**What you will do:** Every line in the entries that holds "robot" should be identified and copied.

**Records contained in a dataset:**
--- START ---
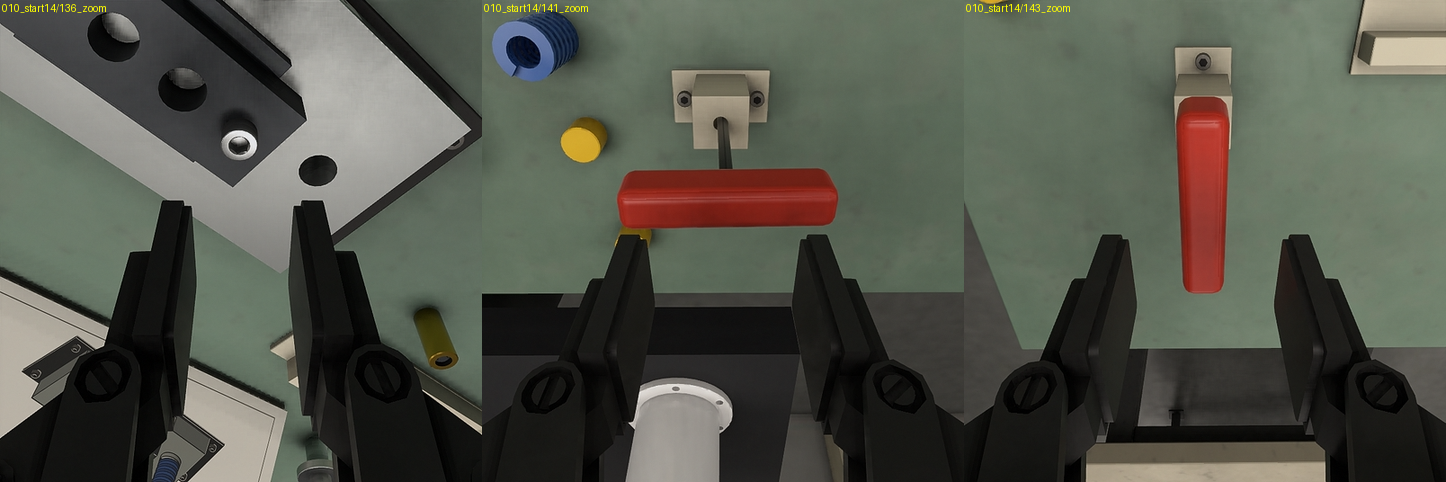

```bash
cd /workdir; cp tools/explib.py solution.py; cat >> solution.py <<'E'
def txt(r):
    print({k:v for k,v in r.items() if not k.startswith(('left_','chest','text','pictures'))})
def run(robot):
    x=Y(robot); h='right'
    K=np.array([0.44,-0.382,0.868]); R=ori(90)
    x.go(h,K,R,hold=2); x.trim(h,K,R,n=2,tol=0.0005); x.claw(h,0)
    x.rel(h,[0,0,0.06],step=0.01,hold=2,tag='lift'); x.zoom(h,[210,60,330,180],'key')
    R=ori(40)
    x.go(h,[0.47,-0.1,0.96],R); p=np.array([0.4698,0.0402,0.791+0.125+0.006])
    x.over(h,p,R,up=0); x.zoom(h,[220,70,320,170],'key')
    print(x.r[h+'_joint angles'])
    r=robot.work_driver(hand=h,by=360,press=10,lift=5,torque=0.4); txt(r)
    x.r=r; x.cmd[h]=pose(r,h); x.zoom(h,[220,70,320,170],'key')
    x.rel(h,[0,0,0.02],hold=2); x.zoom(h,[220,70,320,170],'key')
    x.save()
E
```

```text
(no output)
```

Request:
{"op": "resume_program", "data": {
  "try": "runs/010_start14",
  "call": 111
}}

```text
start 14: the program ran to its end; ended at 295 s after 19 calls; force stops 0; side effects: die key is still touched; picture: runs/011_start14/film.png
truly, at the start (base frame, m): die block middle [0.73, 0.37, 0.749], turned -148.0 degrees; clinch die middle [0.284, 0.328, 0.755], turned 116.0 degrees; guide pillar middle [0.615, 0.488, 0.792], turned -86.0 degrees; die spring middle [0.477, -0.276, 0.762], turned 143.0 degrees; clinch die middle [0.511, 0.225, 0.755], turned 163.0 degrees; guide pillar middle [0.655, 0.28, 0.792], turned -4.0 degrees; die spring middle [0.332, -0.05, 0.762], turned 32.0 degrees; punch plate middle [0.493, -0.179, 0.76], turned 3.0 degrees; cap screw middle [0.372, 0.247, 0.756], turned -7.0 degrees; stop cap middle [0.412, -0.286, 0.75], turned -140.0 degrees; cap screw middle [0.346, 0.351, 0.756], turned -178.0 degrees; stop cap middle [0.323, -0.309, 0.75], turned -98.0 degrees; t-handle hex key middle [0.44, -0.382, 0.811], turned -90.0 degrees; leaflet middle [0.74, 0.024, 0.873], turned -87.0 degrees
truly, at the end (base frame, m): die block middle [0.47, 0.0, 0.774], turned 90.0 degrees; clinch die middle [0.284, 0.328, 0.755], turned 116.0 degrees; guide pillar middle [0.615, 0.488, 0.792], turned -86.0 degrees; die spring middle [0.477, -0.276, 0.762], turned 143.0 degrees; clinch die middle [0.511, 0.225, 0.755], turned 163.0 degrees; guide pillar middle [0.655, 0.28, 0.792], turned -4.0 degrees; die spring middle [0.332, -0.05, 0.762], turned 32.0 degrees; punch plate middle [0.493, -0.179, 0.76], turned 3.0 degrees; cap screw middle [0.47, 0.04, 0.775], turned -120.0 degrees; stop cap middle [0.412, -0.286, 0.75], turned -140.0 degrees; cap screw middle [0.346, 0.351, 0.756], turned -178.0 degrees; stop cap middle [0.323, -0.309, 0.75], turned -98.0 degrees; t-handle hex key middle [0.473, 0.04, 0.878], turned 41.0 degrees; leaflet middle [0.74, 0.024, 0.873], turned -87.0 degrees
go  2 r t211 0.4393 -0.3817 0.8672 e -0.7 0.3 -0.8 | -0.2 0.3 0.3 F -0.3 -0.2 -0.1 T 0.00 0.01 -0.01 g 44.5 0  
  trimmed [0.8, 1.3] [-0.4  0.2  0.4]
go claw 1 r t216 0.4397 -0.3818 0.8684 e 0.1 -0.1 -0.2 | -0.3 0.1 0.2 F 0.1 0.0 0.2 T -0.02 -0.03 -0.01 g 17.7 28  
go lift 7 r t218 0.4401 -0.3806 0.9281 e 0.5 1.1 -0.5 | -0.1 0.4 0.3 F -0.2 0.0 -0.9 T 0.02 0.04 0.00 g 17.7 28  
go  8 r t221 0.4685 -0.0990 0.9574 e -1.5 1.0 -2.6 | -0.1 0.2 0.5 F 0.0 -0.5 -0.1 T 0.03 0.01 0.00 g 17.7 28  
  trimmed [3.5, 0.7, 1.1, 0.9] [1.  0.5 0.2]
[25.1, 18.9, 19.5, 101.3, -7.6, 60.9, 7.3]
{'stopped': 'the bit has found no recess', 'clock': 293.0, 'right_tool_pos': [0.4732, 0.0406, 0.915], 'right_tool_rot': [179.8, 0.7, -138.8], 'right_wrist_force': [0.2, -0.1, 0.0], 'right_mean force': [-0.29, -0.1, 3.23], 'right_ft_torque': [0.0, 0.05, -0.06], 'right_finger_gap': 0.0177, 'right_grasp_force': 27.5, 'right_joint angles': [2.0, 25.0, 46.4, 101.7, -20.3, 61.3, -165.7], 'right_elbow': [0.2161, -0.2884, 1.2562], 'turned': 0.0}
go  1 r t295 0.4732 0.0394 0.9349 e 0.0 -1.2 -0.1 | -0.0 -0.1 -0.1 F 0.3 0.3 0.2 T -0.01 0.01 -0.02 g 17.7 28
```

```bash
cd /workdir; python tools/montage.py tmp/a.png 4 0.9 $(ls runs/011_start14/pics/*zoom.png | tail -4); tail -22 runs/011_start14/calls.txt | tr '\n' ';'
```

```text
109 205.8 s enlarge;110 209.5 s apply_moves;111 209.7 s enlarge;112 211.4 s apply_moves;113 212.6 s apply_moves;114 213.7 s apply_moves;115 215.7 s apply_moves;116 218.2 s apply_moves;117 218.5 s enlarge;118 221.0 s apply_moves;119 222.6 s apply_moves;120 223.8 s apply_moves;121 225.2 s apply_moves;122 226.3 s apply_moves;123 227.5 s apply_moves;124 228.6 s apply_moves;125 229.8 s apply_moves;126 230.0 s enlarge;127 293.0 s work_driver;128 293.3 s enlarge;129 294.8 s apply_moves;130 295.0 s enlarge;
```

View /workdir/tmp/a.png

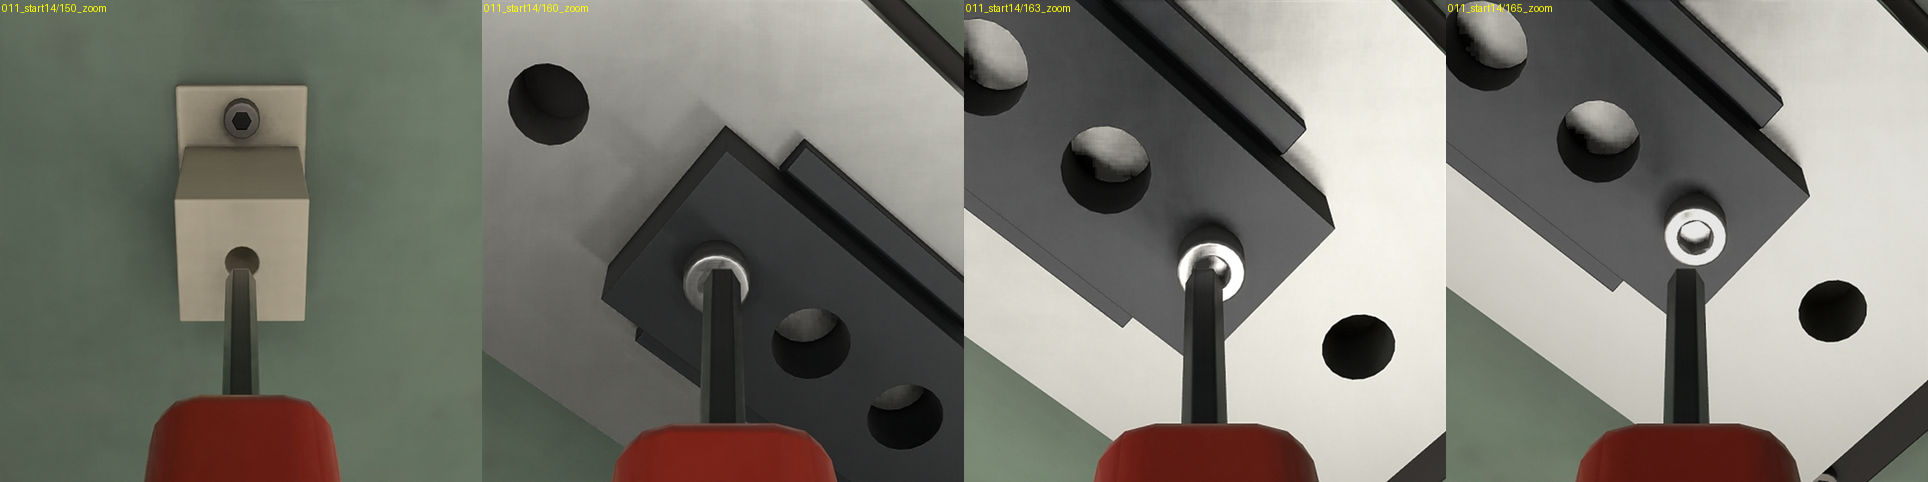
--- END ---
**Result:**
def run(robot):
    x=Y(robot); h='right'
    r=robot.work_driver(hand=h,by=360,press=10,lift=5,torque=0.4); txt(r)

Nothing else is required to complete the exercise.